Variational Garrote for Sparse Inverse Problems

TL;DR

This paper compares traditional L1 regularization with the Variational Garrote, a probabilistic method approximating L0 sparsity, across various inverse problem tasks, showing VG often yields better generalization and stability especially in highly underdetermined settings.

Contribution

It introduces a unified experimental framework to compare sparsity priors, demonstrating the advantages of Variational Garrote over L1 regularization in sparse inverse problems.

Findings

VG achieves lower generalization error

VG shows improved stability in underdetermined regimes

Sparsity priors closer to spike-and-slab are advantageous

Abstract

Sparse regularization plays a central role in solving inverse problems arising from incomplete or corrupted measurements. Different regularizers correspond to different prior assumptions about the structure of the unknown signal, and reconstruction performance depends on how well these priors match the intrinsic sparsity of the data. This work investigates the effect of sparsity priors in inverse problems by comparing conventional L1 regularization with the Variational Garrote (VG), a probabilistic method that approximates L0 sparsity through variational binary gating variables. A unified experimental framework is constructed across multiple reconstruction tasks including signal resampling, signal denoising, and sparse-view computed tomography.
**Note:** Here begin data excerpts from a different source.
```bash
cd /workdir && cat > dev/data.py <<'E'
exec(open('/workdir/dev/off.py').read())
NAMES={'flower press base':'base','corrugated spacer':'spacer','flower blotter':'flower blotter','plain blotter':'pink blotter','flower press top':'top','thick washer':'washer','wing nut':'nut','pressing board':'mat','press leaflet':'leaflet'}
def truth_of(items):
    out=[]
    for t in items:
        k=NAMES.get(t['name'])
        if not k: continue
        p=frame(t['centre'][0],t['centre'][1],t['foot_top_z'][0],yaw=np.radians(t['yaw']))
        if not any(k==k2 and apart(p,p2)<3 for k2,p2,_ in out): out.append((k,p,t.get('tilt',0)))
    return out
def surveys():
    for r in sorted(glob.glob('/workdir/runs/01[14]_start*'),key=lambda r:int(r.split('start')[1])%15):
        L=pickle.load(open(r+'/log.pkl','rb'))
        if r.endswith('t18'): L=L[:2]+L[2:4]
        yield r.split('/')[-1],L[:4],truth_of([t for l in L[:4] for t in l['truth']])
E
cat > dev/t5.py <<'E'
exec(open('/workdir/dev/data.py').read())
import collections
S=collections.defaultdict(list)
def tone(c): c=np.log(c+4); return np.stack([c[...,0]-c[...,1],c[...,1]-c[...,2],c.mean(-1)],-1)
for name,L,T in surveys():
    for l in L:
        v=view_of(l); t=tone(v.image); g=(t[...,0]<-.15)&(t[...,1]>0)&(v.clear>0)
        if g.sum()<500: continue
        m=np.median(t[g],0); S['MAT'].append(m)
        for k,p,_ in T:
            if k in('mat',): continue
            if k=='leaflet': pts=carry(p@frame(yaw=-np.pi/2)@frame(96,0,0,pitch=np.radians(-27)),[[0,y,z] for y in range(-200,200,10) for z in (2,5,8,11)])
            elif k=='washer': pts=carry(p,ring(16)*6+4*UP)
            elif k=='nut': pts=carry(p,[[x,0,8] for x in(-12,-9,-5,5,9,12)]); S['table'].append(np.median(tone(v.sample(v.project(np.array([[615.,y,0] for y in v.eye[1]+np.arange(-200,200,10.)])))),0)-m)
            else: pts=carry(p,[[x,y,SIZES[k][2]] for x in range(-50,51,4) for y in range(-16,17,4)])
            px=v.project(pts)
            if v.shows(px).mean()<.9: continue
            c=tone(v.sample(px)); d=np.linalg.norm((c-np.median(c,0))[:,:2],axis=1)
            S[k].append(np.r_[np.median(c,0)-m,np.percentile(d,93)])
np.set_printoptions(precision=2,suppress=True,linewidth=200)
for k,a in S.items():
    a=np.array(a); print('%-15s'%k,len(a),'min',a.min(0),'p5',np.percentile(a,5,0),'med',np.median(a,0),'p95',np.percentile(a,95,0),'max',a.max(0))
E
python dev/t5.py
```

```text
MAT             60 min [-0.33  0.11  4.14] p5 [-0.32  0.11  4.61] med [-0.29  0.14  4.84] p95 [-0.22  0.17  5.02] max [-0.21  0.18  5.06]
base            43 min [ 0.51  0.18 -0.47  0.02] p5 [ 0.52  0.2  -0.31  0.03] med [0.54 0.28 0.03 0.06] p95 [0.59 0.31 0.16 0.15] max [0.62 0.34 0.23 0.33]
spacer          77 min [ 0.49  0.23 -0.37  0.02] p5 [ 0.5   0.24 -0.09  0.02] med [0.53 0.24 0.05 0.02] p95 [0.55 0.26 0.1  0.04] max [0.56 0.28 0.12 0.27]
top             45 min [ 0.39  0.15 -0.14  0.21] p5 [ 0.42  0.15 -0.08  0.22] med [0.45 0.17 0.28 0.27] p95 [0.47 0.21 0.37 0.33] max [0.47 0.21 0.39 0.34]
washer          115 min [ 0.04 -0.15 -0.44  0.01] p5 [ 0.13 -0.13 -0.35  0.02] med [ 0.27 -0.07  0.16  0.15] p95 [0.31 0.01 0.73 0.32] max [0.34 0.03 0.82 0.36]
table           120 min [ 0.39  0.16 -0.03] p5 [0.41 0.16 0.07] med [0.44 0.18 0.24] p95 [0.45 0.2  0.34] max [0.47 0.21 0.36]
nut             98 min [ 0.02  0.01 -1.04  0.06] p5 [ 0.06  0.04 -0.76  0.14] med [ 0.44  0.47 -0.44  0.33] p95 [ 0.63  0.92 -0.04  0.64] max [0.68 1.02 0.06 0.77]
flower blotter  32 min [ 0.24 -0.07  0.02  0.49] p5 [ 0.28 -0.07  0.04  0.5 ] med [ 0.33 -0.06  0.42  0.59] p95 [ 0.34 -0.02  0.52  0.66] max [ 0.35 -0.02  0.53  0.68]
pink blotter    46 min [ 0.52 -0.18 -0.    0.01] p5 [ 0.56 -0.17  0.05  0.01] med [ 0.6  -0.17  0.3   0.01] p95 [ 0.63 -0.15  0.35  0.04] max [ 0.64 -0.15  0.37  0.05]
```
To enable consistent comparison across models with different parameterizations, regularization strength is swept across wide ranges and reconstruction behavior is analyzed through train-generalization error curves. Experiments reveal characteristic bias-variance tradeoff patterns across tasks and demonstrate that VG frequently achieves lower minimum generalization error and improved stability in strongly underdetermined regimes where accurate support recovery is critical. These results suggest that sparsity priors closer to spike-and-slab structure can provide advantages when the underlying coefficient distribution is strongly sparse. The study highlights the importance of prior-data alignment in sparse inverse problems and provides empirical insights into the behavior of variational L0-type methods across different information bottlenecks.